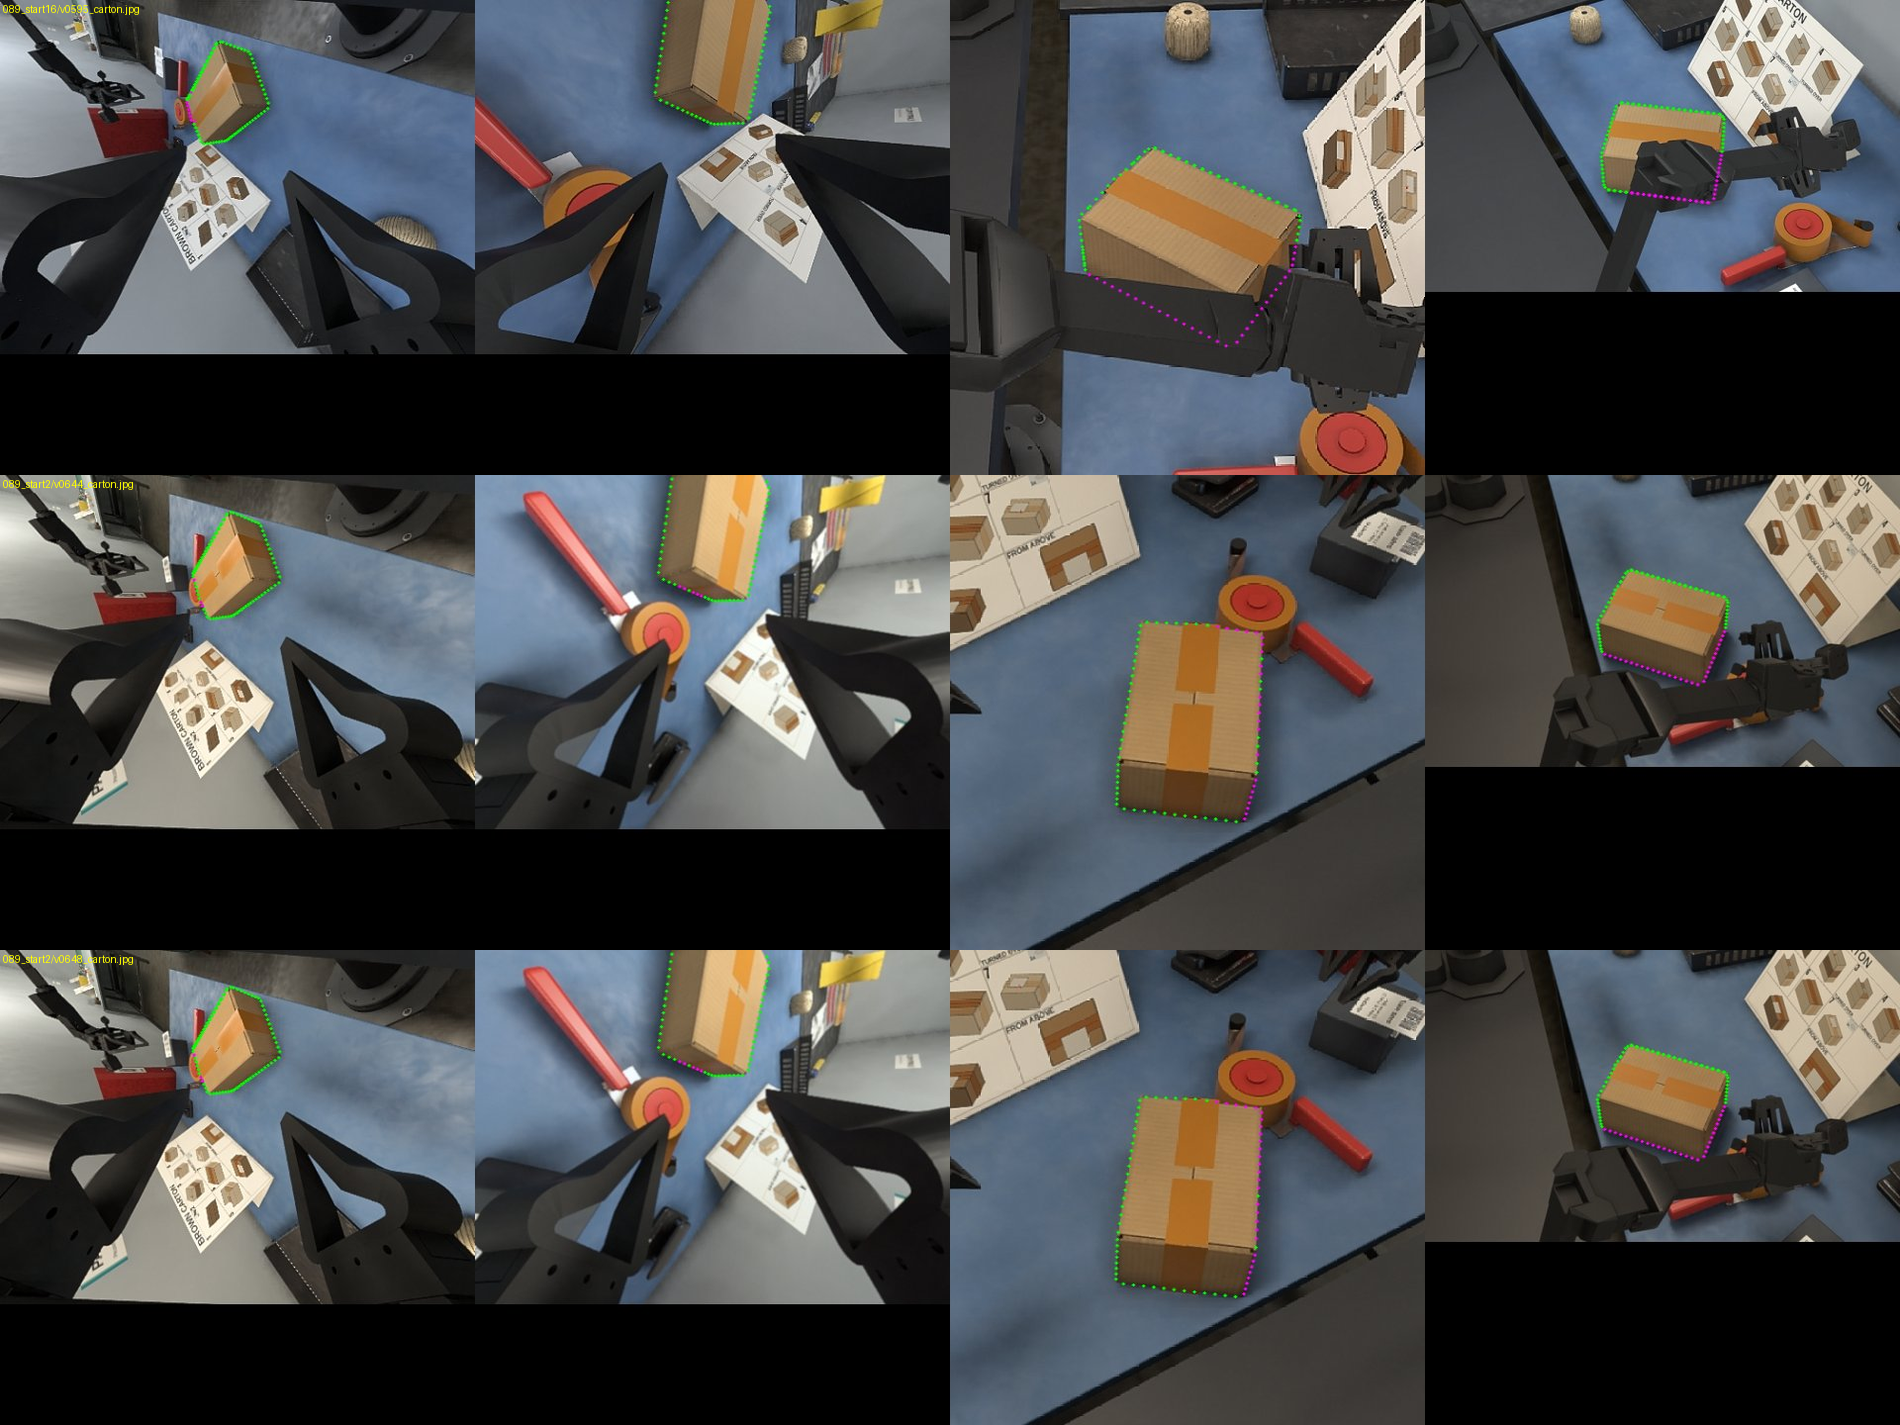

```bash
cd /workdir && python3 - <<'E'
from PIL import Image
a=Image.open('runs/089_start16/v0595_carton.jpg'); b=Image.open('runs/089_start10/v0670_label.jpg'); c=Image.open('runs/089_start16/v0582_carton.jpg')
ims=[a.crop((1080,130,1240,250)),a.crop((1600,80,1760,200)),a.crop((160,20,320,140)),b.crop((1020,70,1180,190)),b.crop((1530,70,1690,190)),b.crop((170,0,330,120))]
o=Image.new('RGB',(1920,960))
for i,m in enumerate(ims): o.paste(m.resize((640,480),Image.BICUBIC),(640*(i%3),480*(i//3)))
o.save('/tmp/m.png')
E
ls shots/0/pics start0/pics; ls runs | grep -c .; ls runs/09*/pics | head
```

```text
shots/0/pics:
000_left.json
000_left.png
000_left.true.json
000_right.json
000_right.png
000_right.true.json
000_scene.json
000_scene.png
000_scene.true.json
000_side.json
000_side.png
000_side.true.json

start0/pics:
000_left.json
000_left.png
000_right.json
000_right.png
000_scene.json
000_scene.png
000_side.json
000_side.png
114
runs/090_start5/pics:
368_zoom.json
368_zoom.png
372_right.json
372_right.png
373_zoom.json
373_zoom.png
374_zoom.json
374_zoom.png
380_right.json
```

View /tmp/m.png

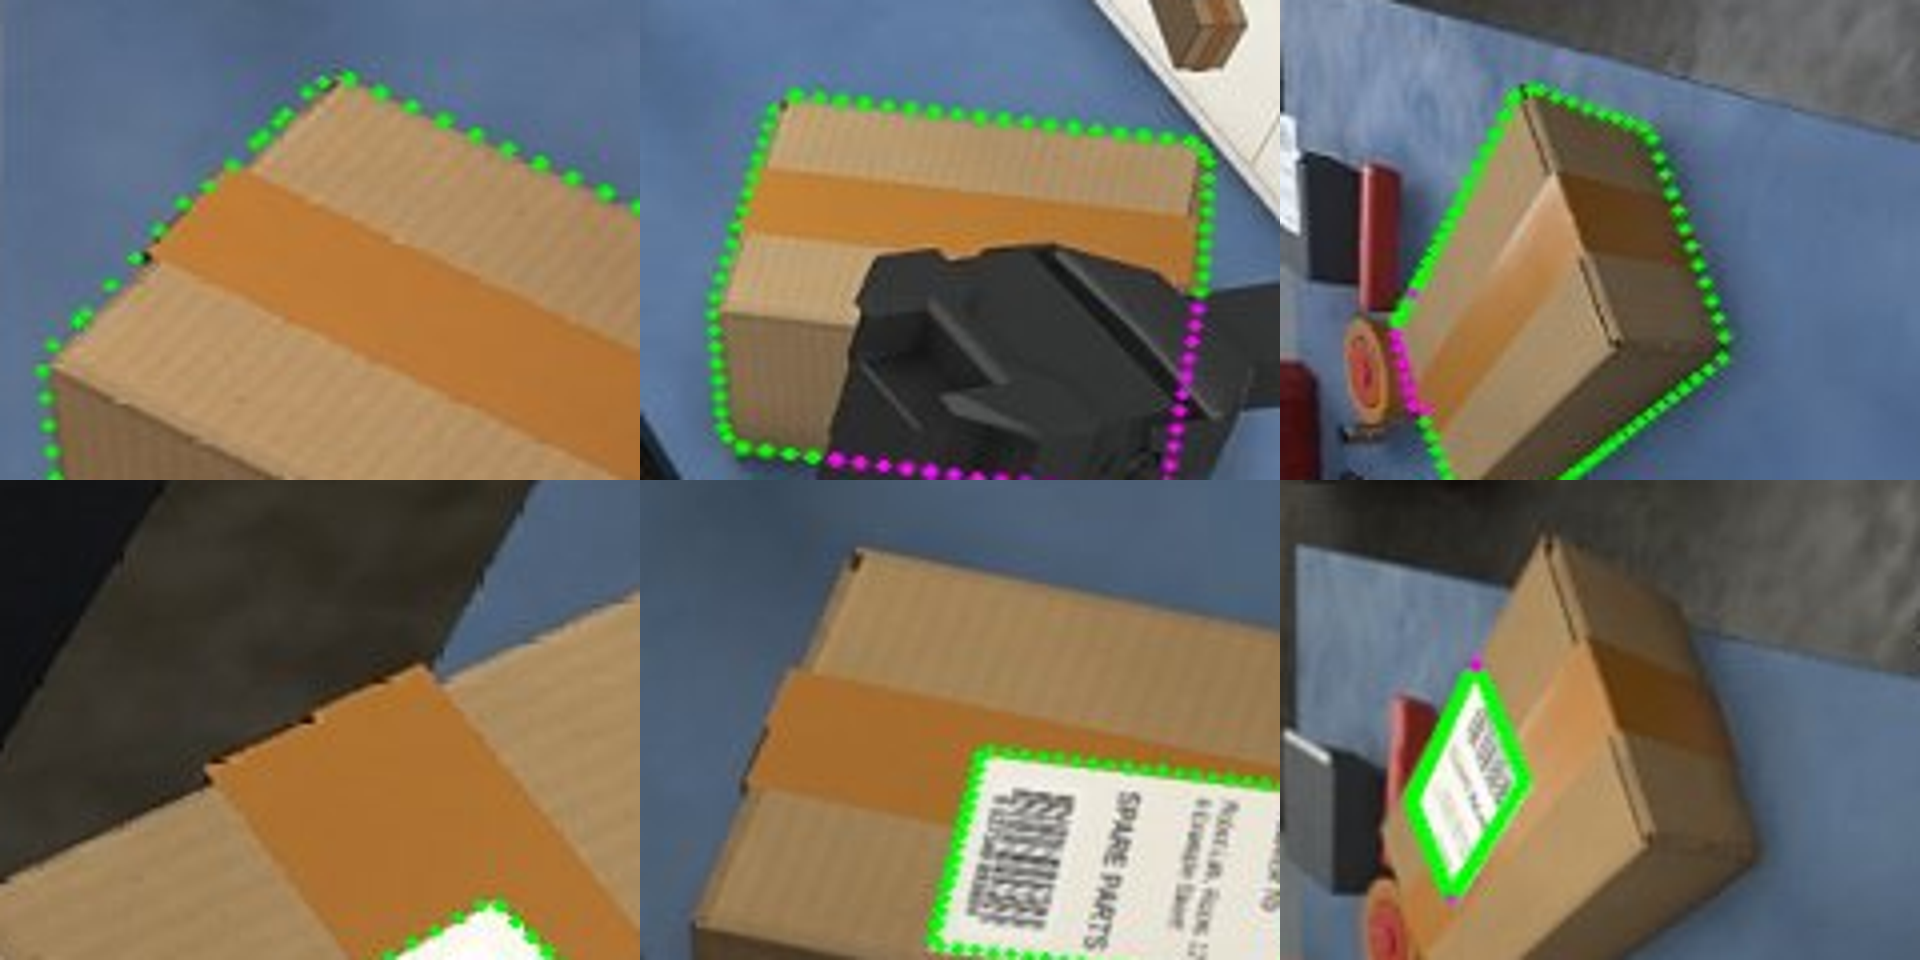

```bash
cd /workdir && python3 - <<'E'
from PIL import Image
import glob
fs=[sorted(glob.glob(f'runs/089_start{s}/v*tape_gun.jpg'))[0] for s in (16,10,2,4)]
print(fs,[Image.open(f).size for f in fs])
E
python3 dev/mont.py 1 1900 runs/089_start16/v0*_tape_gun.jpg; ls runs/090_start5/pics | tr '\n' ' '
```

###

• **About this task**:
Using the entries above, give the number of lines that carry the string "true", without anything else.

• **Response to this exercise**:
4